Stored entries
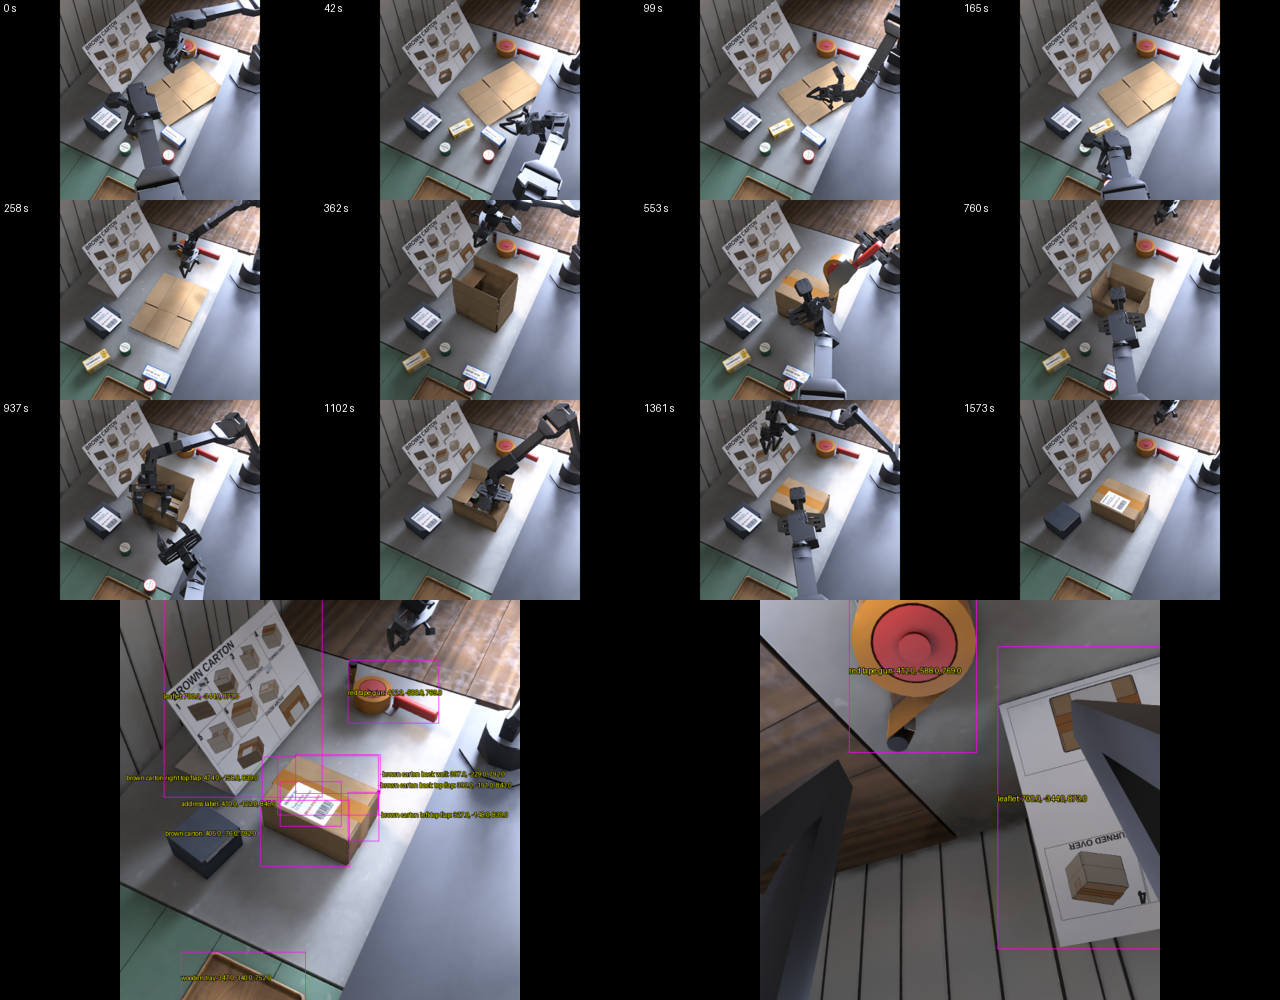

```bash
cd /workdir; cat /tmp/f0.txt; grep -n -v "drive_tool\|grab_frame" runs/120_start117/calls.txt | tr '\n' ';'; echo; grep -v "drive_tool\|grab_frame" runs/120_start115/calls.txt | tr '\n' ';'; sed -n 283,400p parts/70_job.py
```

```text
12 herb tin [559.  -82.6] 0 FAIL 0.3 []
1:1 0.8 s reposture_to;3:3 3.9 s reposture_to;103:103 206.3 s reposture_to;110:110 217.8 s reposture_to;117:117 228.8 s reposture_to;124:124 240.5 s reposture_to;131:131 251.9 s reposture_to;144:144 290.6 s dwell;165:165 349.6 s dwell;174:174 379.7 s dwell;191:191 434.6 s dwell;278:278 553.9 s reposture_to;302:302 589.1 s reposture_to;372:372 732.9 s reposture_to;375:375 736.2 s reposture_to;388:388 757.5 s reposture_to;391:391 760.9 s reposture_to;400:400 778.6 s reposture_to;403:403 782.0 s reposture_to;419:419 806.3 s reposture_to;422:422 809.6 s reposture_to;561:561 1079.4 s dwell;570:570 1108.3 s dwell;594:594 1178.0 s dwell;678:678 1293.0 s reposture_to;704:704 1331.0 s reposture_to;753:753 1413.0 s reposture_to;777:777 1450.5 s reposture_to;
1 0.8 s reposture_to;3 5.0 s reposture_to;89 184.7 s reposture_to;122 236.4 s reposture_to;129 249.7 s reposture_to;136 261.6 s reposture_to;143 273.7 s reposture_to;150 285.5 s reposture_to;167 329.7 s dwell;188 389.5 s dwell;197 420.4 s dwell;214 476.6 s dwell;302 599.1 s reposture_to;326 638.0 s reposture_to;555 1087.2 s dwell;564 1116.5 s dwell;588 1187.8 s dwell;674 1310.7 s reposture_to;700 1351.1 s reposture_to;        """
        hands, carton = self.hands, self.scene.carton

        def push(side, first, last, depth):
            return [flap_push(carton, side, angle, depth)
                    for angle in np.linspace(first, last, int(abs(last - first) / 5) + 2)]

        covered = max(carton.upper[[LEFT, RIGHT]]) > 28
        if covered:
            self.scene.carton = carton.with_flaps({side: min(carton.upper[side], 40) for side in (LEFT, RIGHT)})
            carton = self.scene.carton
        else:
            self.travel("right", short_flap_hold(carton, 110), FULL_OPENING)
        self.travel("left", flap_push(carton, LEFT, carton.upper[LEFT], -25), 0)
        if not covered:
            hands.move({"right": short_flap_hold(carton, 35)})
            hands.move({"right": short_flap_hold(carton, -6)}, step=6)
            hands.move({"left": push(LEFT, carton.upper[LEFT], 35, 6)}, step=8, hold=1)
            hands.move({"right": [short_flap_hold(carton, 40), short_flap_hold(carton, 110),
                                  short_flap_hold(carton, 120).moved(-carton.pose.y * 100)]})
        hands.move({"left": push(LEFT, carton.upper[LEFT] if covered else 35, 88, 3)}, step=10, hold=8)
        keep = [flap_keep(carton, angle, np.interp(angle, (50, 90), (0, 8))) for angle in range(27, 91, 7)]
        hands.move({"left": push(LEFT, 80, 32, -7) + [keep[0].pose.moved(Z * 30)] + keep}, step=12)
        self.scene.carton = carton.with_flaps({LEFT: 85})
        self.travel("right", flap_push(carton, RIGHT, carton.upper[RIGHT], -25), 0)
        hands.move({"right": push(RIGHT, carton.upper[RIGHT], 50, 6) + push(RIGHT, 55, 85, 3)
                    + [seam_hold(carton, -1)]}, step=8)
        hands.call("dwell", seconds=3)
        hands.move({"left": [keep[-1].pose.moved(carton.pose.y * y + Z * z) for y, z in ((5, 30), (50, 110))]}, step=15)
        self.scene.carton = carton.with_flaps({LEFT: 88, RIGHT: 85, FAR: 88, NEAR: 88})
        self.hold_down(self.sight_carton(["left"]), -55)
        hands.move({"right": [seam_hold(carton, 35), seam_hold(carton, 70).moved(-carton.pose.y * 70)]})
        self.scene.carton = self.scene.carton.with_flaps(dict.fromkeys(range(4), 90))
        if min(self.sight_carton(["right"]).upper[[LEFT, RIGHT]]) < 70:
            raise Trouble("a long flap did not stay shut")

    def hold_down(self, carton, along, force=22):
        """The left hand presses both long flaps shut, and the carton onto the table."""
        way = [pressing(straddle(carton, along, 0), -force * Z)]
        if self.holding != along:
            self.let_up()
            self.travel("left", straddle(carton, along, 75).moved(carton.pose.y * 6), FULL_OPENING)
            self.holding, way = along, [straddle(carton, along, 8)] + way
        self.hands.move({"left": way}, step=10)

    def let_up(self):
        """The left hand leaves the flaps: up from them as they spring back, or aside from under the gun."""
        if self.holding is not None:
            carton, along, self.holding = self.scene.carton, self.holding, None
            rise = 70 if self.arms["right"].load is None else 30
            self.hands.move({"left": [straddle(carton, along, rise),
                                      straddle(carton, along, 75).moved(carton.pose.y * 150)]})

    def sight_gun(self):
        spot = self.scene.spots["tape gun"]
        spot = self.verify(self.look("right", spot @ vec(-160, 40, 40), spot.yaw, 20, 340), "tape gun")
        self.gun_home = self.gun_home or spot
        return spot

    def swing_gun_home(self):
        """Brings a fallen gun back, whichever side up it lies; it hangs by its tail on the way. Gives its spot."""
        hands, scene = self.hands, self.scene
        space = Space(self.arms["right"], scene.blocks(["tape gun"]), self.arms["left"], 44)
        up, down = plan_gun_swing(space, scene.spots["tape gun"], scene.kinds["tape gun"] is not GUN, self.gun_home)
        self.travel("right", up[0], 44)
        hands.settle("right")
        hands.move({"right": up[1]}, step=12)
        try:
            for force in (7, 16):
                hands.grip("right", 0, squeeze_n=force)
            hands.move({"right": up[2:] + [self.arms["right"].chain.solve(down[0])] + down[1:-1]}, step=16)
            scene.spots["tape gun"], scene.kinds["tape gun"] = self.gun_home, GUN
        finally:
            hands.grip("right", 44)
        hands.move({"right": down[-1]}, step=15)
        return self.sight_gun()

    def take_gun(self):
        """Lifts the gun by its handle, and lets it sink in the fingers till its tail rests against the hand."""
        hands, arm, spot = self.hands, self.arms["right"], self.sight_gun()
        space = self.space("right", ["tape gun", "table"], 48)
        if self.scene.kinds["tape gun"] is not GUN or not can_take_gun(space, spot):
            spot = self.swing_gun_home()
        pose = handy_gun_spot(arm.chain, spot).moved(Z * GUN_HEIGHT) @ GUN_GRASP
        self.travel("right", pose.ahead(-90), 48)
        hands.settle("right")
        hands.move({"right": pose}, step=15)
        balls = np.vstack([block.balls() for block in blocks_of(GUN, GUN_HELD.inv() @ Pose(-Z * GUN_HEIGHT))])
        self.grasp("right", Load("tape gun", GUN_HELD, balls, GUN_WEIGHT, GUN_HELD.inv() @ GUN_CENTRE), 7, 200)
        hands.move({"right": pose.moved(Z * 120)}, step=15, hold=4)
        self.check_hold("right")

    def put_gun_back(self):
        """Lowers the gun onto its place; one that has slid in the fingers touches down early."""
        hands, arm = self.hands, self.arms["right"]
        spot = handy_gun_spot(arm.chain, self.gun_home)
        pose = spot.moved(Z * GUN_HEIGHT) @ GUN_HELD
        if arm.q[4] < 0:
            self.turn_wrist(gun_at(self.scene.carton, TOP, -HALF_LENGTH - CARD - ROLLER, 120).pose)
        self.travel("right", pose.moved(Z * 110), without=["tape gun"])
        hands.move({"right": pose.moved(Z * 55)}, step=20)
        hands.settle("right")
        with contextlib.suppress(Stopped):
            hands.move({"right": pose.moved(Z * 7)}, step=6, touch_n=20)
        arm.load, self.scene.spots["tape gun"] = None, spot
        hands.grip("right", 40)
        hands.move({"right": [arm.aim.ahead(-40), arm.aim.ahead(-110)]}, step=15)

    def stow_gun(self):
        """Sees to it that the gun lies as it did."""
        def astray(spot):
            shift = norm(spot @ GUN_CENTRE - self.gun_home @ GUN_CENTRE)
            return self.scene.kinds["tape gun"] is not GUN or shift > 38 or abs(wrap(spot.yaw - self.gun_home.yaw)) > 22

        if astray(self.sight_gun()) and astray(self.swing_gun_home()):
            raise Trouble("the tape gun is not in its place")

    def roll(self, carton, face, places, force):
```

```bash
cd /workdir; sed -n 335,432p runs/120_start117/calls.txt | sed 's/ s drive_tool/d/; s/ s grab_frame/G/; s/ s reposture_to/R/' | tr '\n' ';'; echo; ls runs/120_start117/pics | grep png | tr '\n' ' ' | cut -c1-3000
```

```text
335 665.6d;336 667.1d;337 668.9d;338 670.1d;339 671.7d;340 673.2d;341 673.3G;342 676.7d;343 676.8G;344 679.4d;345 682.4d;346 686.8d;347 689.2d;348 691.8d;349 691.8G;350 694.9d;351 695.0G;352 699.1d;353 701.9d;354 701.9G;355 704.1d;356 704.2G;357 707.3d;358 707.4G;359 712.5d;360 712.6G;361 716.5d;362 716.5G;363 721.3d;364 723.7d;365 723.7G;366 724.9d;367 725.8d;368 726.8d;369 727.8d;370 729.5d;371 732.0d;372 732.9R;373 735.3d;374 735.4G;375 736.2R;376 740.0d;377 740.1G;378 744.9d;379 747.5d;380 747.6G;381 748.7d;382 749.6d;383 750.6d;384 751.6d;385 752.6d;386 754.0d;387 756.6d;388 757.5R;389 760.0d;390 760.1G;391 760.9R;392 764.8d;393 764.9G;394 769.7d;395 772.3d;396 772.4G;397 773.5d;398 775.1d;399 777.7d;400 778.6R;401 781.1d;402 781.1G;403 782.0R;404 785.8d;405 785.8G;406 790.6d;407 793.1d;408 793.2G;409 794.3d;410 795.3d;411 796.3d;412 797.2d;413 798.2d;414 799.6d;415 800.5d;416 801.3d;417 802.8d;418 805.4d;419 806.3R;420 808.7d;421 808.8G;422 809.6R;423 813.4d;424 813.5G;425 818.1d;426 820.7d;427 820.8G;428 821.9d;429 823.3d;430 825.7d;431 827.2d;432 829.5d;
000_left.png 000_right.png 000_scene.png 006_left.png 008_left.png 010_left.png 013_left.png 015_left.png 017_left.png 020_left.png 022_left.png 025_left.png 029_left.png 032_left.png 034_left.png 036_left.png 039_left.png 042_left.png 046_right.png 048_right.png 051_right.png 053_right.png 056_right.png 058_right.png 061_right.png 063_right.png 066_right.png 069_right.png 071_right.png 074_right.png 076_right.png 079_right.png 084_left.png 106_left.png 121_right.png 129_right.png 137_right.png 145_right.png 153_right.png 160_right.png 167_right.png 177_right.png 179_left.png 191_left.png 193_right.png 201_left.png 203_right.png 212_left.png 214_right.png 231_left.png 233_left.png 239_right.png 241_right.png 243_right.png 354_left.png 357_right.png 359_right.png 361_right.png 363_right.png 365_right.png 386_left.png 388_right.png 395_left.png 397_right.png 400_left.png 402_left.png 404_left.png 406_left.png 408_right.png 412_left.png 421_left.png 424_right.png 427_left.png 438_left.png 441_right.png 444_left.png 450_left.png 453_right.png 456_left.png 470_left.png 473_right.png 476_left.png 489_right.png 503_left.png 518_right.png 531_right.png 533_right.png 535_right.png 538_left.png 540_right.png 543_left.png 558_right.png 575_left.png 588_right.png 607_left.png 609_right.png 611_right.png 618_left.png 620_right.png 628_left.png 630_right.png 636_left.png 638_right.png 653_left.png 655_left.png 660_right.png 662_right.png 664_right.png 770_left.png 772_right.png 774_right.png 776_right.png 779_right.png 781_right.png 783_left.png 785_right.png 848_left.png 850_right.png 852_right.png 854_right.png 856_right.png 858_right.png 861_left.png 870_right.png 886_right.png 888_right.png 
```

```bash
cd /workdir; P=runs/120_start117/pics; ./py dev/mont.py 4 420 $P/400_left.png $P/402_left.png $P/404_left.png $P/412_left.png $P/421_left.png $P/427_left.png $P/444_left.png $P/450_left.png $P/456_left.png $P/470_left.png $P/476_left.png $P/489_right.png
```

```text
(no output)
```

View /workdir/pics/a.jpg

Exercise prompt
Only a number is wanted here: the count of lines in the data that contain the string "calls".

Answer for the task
2